Divided They Stand, but on Graves

By THOM SHANKER
Published: August 19, 2007
WASHINGTON

TWELVE summers ago, Bosnian Serb fighters rounded up 8,000 Muslim men in the village of Srebrenica, herded them into nearby woods and slaughtered them.

The massacre was one of the final acts of ethnic cleansing in the Bosnian conflict, a three-year war of siege, expulsion, rape and execution. And it so jolted the United States and allies in Europe that they threatened bombing to compel the warring factions to meet peaceably at an Air Force base in Dayton, Ohio.

They met. There in Ohio, they signed an armistice that created separate lives and separate leadership to assure a semblance of peace among the Catholic Croats, the Eastern Orthodox Serbs and the Bosnian Muslims. The solution — partition — was history’s familiar first choice among last resorts.

Perhaps predictably, it could be said that a kind of Bosnia nostalgia is taking hold in Washington these days over the quandary of Iraq, at least among those who look to its lessons for a way to end the violence.

Nobody wants multiple Srebrenicas in the deserts of Iraq.

And so a growing number of legislators, diplomats and analysts, including at least one Democratic presidential candidate, have taken to citing the Bosnia model as they consider what to do if Shiite, Sunni Arab and Kurd cannot muddle their way to a stable shared state.

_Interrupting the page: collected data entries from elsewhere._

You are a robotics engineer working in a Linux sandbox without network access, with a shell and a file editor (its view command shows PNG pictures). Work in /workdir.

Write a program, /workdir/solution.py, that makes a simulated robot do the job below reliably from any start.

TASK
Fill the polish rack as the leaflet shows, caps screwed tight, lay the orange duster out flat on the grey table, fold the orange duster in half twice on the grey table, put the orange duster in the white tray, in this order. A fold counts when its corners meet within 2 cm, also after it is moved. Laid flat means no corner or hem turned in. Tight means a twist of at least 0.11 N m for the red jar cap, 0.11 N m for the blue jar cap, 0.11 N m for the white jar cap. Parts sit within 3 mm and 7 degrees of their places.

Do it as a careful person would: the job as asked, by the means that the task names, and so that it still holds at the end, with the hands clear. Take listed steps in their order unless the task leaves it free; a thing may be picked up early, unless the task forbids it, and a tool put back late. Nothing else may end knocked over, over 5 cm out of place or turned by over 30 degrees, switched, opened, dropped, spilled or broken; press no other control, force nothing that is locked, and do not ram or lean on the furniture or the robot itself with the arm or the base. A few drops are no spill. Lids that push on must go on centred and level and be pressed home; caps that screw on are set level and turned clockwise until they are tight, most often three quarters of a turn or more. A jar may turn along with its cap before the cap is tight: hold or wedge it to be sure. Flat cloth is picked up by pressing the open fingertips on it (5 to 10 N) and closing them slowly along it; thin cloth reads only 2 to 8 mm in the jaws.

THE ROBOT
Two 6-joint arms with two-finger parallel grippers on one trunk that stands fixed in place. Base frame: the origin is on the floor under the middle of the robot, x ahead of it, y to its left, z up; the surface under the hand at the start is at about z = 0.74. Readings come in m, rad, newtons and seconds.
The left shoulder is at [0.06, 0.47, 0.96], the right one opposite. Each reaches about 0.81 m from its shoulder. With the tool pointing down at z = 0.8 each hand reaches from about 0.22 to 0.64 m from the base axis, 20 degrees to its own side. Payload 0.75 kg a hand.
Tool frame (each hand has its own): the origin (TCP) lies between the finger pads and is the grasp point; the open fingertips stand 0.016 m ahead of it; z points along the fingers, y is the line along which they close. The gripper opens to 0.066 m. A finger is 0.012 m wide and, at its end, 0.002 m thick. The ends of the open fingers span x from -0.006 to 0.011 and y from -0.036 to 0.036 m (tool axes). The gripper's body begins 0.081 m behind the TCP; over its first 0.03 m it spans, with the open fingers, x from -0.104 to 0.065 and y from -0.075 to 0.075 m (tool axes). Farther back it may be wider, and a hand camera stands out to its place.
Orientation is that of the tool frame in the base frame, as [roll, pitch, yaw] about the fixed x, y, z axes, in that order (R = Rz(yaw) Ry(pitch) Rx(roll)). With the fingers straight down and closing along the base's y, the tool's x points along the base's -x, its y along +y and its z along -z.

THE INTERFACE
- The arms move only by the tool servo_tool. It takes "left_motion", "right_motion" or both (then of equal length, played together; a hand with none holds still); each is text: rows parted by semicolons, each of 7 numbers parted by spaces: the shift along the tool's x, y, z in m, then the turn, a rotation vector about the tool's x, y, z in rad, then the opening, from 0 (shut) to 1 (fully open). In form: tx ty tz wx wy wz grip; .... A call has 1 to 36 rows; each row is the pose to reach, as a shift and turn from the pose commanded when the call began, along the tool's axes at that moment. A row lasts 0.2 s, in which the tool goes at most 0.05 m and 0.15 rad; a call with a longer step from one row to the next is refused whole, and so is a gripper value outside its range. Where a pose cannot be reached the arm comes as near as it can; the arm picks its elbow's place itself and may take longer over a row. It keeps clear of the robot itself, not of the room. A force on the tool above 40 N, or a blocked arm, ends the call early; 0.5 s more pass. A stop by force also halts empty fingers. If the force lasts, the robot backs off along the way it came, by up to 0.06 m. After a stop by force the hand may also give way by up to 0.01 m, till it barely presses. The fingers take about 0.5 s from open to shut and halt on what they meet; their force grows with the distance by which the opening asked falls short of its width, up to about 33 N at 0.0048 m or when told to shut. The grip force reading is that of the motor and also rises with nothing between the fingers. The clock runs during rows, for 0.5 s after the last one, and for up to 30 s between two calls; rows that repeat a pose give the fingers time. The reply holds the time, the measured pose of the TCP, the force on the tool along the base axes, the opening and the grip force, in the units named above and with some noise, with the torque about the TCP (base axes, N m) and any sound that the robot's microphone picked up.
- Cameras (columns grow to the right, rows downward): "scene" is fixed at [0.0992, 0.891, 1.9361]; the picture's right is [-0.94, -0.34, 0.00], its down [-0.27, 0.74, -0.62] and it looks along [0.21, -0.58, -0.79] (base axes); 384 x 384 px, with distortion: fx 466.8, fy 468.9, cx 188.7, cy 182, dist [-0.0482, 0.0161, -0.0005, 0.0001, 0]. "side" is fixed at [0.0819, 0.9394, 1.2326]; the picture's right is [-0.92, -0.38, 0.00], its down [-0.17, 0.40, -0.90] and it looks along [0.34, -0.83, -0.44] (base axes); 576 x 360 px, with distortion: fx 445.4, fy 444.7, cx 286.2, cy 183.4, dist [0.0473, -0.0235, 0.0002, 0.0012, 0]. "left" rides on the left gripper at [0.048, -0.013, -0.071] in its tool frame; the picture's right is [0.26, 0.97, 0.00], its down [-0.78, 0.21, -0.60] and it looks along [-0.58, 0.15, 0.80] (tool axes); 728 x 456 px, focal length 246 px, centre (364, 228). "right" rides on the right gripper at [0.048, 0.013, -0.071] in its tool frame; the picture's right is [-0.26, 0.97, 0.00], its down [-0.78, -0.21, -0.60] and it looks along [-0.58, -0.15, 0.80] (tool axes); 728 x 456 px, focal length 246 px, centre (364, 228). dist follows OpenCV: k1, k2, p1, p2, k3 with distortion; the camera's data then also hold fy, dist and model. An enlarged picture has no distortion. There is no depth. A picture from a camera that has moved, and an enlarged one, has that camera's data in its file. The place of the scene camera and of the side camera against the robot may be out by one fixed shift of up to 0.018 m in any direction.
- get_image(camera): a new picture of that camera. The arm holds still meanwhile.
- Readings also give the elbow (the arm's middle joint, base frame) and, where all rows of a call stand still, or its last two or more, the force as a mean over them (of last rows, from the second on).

They ask whether the United States should marshal its military and diplomatic energy to push Iraq’s factions toward a “soft partition” of secure and sustainable regions, home-ruled and homogenous, to prevent full-blown civil war in the heart of the oil-rich Middle East.

Bosnia is an attractive analogy. Armistice reigns. And the American-led stabilization force never lost a soldier to hostile fire.

There’s just one problem — make that three — with comparing Iraq 2007 to Bosnia 1995. The three conditions that made Bosnia susceptible to peace under the Dayton accords simply do not exist for Iraq.

<...>

The first crucial condition for the former Yugoslav republic of Bosnia was that it was already carved up. When negotiators gathered at Dayton, the raging violence had succeeded in paring, pushing and repulsing Catholics, Eastern Orthodox Christians and Muslims into mostly coherent enclaves. War created a sustainable map on the ground. The task facing diplomats was to get it in ink.
<...>

The second unmet condition is that by 1995 in Bosnia, all three sides had fought themselves to utter exhaustion. In Iraq today, polls show that average citizens are exhausted by the war, but militia-style fighters loyal to the three sectarian factions remain fully tooled for combat — just warming up for advanced bloodletting. Foreign fighters and foreign weapons continue to flow into Iraq over its porous borders.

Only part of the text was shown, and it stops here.